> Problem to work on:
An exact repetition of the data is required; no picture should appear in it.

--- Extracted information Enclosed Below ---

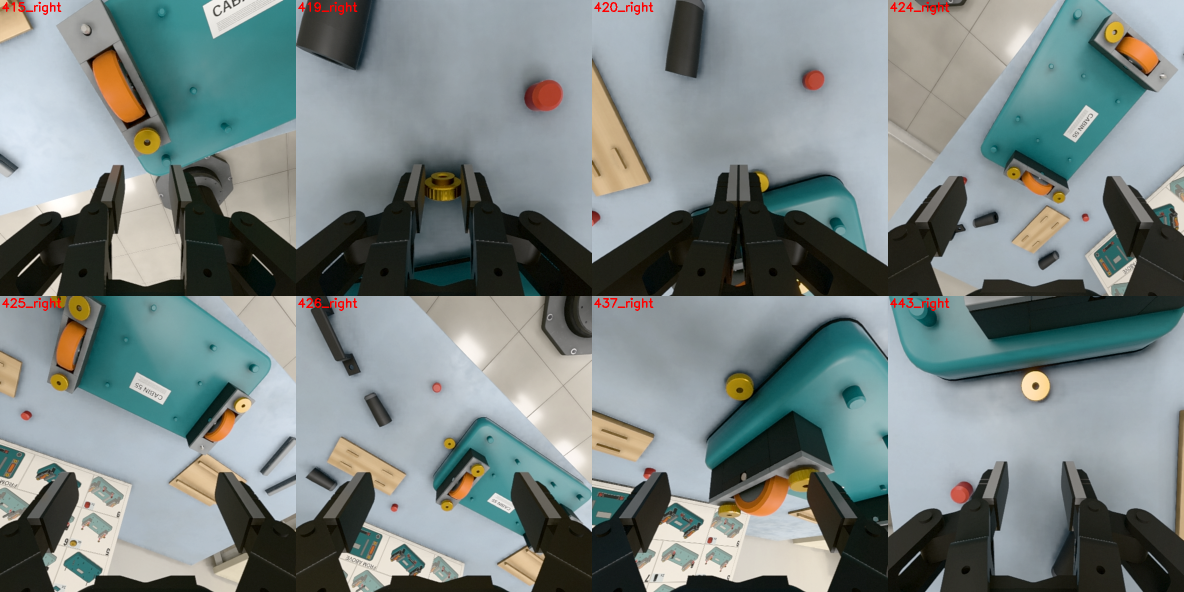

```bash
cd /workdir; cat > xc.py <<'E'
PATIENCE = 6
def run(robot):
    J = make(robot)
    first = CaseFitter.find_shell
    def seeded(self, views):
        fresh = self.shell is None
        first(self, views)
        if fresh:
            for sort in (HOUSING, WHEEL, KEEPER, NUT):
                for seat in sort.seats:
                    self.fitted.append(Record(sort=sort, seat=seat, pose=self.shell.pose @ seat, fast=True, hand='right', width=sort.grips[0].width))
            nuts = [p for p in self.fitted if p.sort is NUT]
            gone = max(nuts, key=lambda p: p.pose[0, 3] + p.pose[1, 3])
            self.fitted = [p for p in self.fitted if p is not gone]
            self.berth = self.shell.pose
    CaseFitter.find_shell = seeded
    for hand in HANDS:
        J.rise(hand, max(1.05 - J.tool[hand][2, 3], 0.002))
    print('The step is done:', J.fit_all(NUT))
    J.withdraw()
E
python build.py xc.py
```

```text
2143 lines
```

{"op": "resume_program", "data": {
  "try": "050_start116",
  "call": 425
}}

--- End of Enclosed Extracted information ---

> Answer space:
```bash
cd /workdir; cat > xc.py <<'E'
PATIENCE = 6
def run(robot):
    J = make(robot)
    first = CaseFitter.find_shell
    def seeded(self, views):
        fresh = self.shell is None
        first(self, views)
        if fresh:
            for sort in (HOUSING, WHEEL, KEEPER, NUT):
                for seat in sort.seats:
                    self.fitted.append(Record(sort=sort, seat=seat, pose=self.shell.pose @ seat, fast=True, hand='right', width=sort.grips[0].width))
            nuts = [p for p in self.fitted if p.sort is NUT]
            gone = max(nuts, key=lambda p: p.pose[0, 3] + p.pose[1, 3])
            self.fitted = [p for p in self.fitted if p is not gone]
            self.berth = self.shell.pose
    CaseFitter.find_shell = seeded
    for hand in HANDS:
        J.rise(hand, max(1.05 - J.tool[hand][2, 3], 0.002))
    print('The step is done:', J.fit_all(NUT))
    J.withdraw()
E
python build.py xc.py
```

```text
2143 lines
```

{"op": "resume_program", "data": {
  "try": "050_start116",
  "call": 425
}}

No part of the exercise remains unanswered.